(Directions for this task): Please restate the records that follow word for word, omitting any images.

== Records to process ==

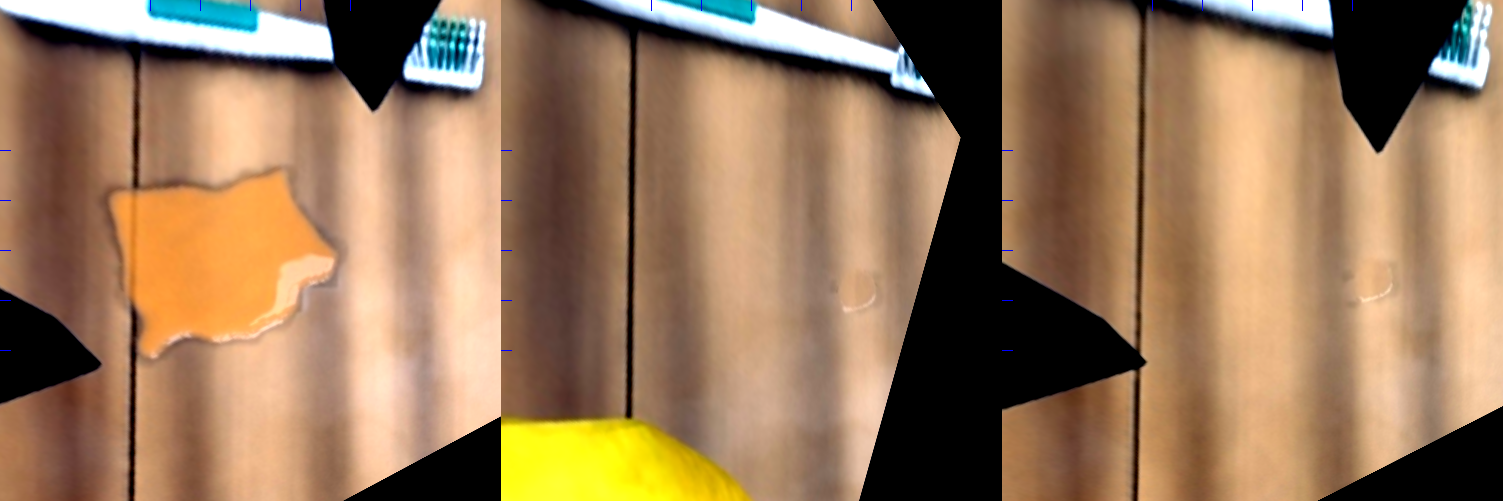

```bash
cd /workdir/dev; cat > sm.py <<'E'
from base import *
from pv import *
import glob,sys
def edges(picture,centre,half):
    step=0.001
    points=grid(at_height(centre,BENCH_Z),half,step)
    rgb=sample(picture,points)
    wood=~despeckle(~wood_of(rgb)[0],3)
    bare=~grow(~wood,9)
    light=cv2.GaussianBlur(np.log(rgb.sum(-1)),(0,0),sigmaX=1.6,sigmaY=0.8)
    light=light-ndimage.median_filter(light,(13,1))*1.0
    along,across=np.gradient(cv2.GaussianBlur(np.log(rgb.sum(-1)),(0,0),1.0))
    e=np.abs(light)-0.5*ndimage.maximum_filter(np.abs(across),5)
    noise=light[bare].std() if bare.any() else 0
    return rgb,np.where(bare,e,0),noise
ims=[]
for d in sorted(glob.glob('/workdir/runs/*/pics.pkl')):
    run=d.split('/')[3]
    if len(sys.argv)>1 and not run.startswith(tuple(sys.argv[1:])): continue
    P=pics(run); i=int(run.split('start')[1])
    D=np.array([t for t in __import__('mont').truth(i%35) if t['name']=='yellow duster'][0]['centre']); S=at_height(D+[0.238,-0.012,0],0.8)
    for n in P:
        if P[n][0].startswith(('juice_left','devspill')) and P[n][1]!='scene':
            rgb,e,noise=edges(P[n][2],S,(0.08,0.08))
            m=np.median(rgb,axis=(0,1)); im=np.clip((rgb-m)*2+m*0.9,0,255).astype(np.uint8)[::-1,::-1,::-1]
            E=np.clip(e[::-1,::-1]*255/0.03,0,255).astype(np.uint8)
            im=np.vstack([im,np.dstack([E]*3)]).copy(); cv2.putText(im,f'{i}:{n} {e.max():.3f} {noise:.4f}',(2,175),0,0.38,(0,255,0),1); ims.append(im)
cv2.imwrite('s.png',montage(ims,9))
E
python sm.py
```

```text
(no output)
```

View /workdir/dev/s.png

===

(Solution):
```bash
cd /workdir/dev; cat > sm.py <<'E'
from base import *
from pv import *
import glob,sys
def edges(picture,centre,half):
    step=0.001
    points=grid(at_height(centre,BENCH_Z),half,step)
    rgb=sample(picture,points)
    wood=~despeckle(~wood_of(rgb)[0],3)
    bare=~grow(~wood,9)
    light=cv2.GaussianBlur(np.log(rgb.sum(-1)),(0,0),sigmaX=1.6,sigmaY=0.8)
    light=light-ndimage.median_filter(light,(13,1))*1.0
    along,across=np.gradient(cv2.GaussianBlur(np.log(rgb.sum(-1)),(0,0),1.0))
    e=np.abs(light)-0.5*ndimage.maximum_filter(np.abs(across),5)
    noise=light[bare].std() if bare.any() else 0
    return rgb,np.where(bare,e,0),noise
ims=[]
for d in sorted(glob.glob('/workdir/runs/*/pics.pkl')):
    run=d.split('/')[3]
    if len(sys.argv)>1 and not run.startswith(tuple(sys.argv[1:])): continue
    P=pics(run); i=int(run.split('start')[1])
    D=np.array([t for t in __import__('mont').truth(i%35) if t['name']=='yellow duster'][0]['centre']); S=at_height(D+[0.238,-0.012,0],0.8)
    for n in P:
        if P[n][0].startswith(('juice_left','devspill')) and P[n][1]!='scene':
            rgb,e,noise=edges(P[n][2],S,(0.08,0.08))
            m=np.median(rgb,axis=(0,1)); im=np.clip((rgb-m)*2+m*0.9,0,255).astype(np.uint8)[::-1,::-1,::-1]
            E=np.clip(e[::-1,::-1]*255/0.03,0,255).astype(np.uint8)
            im=np.vstack([im,np.dstack([E]*3)]).copy(); cv2.putText(im,f'{i}:{n} {e.max():.3f} {noise:.4f}',(2,175),0,0.38,(0,255,0),1); ims.append(im)
cv2.imwrite('s.png',montage(ims,9))
E
python sm.py
```

```text
(no output)
```

View /workdir/dev/s.png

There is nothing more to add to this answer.